Originally published Jan. 29, 2012

Although many recent reports have said the shortage of Adderall will continue in 2012, Pharmacist David Miller at Keystone Pharmacy in Grand Rapids said it is significantly diminished. The U.S. Food and Drug Administration updated its list of drug shortages last year to include the Adderall, which helps repress the symptoms of attention deficit hyperactivity disorder.

“We are able to get product again,” Miller said. “We’re filling at probably 90 percent now.”

The pharmacist said he had to turn away about 95 percent of his 1,000 Adderall patients per month during the peak of the shortage, during which time the drug was distributed on a first-come-first-serve basis.

Miller added that about half of the Adderall prescriptions are brought in by college students. One Grand Valley State University student, who spoke off the record to maintain medical privacy, said he has been allowed fewer Adderall refills due to the shortage.

“Before the shortage, I would take up to 20 milligrams a day,” he said. “That was usually taken as one 10-milligram pill in the morning and another in the afternoon. Since the shortage, I switched to one a day, and now even fewer. Some days I just have a lot of work to do and need to take two, but that means I have to go short on another day.”

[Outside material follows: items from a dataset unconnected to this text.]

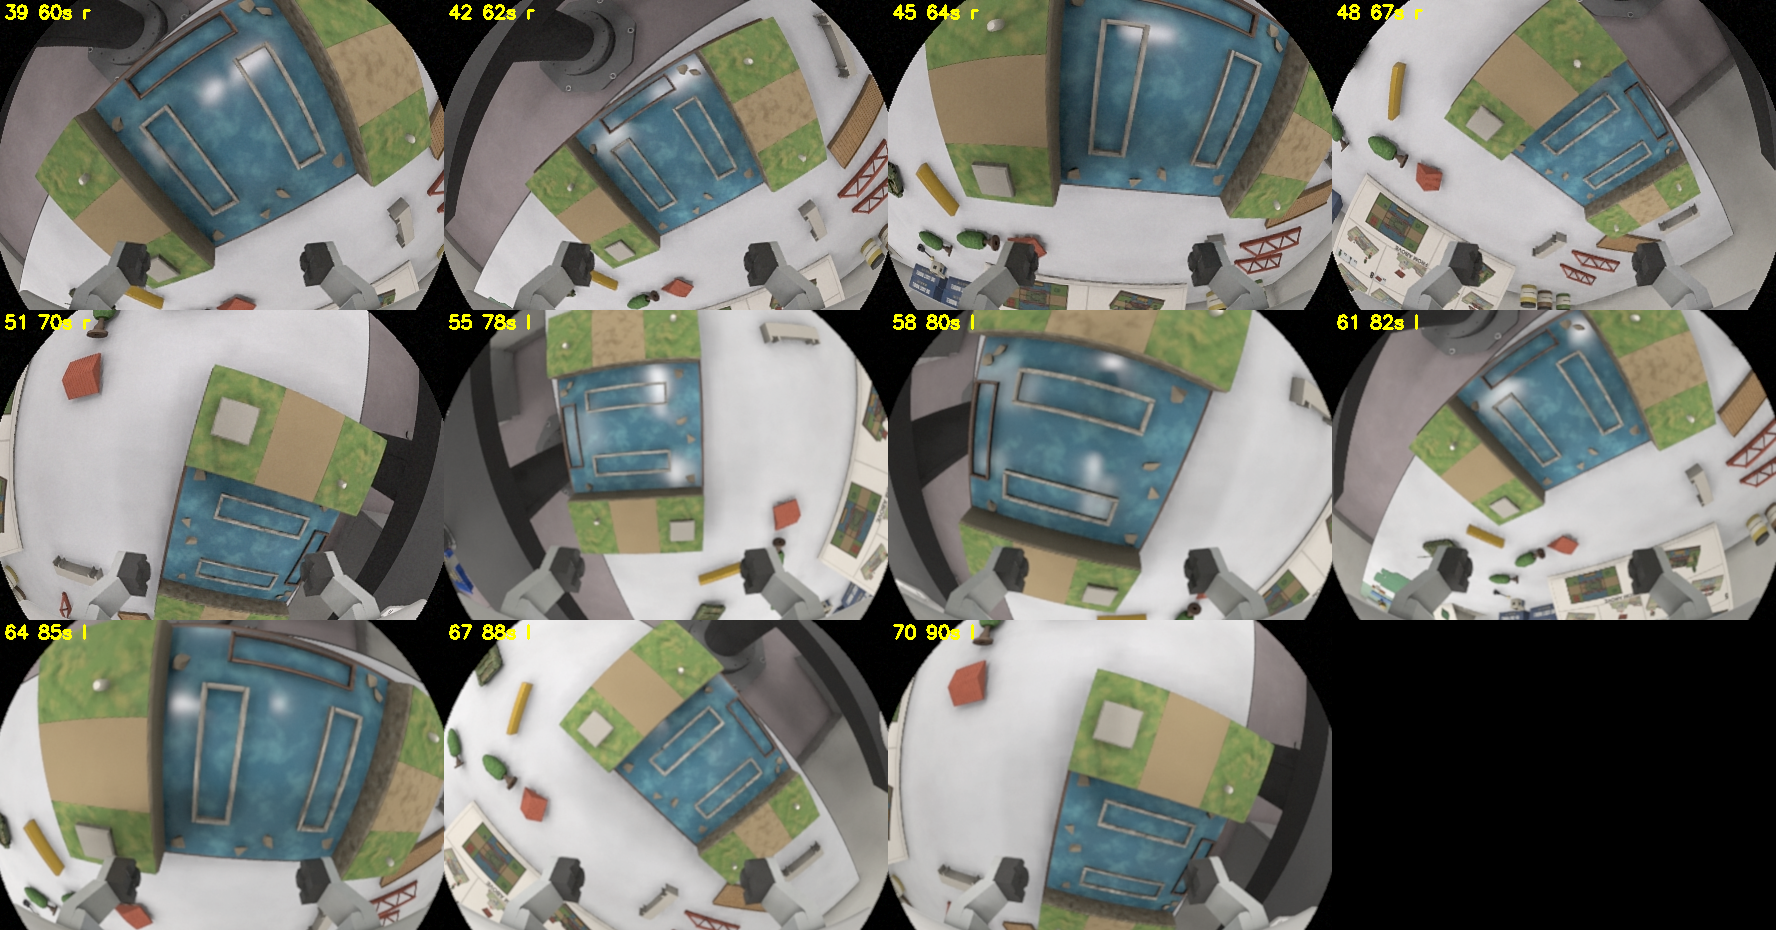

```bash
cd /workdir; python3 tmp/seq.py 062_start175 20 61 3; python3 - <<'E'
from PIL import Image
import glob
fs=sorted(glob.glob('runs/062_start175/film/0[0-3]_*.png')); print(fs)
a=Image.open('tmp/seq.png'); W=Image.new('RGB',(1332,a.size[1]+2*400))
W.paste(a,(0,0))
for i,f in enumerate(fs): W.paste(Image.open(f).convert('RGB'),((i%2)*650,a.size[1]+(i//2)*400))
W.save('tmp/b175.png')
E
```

The student said the shortage poses a significant hindrance to his studies.

“When I am not on Adderall, I feel disengaged from the present moment,” he said. “If there is a lecture being given, I will get less out of it if I am not on Adderall. My productivity decreases as I try to sort out the helpful thoughts from the unhelpful.”

Suganthi Sridhar, assistant professor of biomedical sciences at GVSU, said people with ADHD who cannot receive Adderall face consequences that could be detrimental to their academic success.

“People who cannot receive Adderall have problems focusing, which can affect their day-to-day activities, and exhibit poor performance at school or at work,” Sridhar said. “It can also cause severe mood changes. Abrupt stop after prolonged and high dose usage can lead to extreme fatigue and mental depression.”

Both the GVSU Counseling Center and Student Disabilities Services work with students who have ADHD.

“Eighty percent of the students that are registered with my office have ADHD,” said Kathleen Vanderveen, assistant director of SDS. Vanderveen said SDS provides students non-medical assistance to overcome their academic struggles.

“We provide, if need be, extended time on tests, maybe a separate location to take tests, sometimes a note taker for class so they can concentrate on lectures,” she said.

Associate Director of the Counseling Center, Wayne Kinzie, said the on-campus counselors also provide help for students with ADHD.

“For the past year, approximately 5 percent of the students who came into the center had ADHD,” Kinzie said.

The counselor said he was unaware of the Adderall shortage but added that a scarcity should not pose a huge problem for people with ADHD because other medicines can offer the same relief. Kinzie said students who cannot receive Adderall can seek prescriptions for Concerta, Strattera or Ritalin.

Although many substitute drugs are available for people with concentration problems, many people without ADHD still get prescriptions for Adderall, Sridhar said.

“There is wide use of Adderall among college students as a ‘study drug’ because of its ability to help focus and concentrate and produce energy at a level higher than normal,” she said. “Sometimes they are used during ‘cramming’ sessions or staying awake all night before an exam or to write a paper that requires energy and concentration.”

However, the people using the drug without a true need have contributed to the shortage.

“I understand why the shortage is happening,” the student on Adderall said. “A lot of people take Adderall recreationally or to pull all-nighters to study for exams, and therefore, there is not enough of the drug manufactured to go around. And I don’t blame them, but some people really do need the drug. And for those of us who do need it, this shortage is a real problem.”